$180 Million for Piracy Conspiracy
theCoder writes "According to an AP story printed in the Orlando Sentinel, Steven R. Frazier has been ordered to pay $180 million restitution for attempting to sell a device that would decrypt the satellite signals sent into everyone's homes. In addition to spending the next 5 years in Federal prison, Frazier will have to pay $500 a month for the next 30,000 years, though no one really expects him to live long enough to make all the payments. That value is based on estimated loses DirectTV and Echostar may have incurred had Frazier been able to sell his devices. Being ordered to pay restitution for actual damages is one thing, but paying for some made up number of future damages?
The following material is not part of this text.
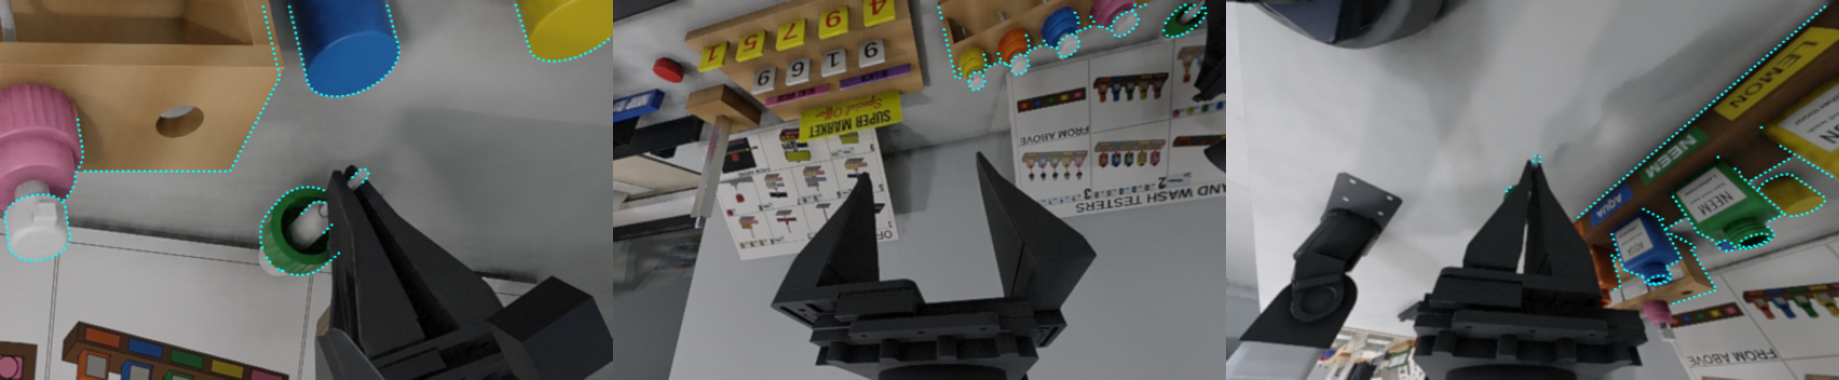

Maybe if I catch someone trying to break into my car, I can sue him for the damage he would have caused if he succeeded..."
That value is based on estimated loses DirectTV and Echostar may have incurred had Frazier been able to sell his devices.
they don't put people to death for attempted murder, do they? that seems a little harsh to me.
There is something severely wrong about financially crippling somebody for life.. it is just totally out of proportion. Someone needs to pass round the smelling salts to the judges.
"I am not bound to please thee with my answers" [William Shakespeare]
If he'll be in jail for years how can he pay that much money per month?
Last.fm - join the social music revolution
When I was a kid you actually had to commit a crime before arrest, trial and conviction.
IMHO having to pay that money indefinately is essentially slavery, and any sane person would flee to another country to regain thier freedom.
True genius is grasping a situation like a peice of fruit, and peircing it just right so that it drains dry.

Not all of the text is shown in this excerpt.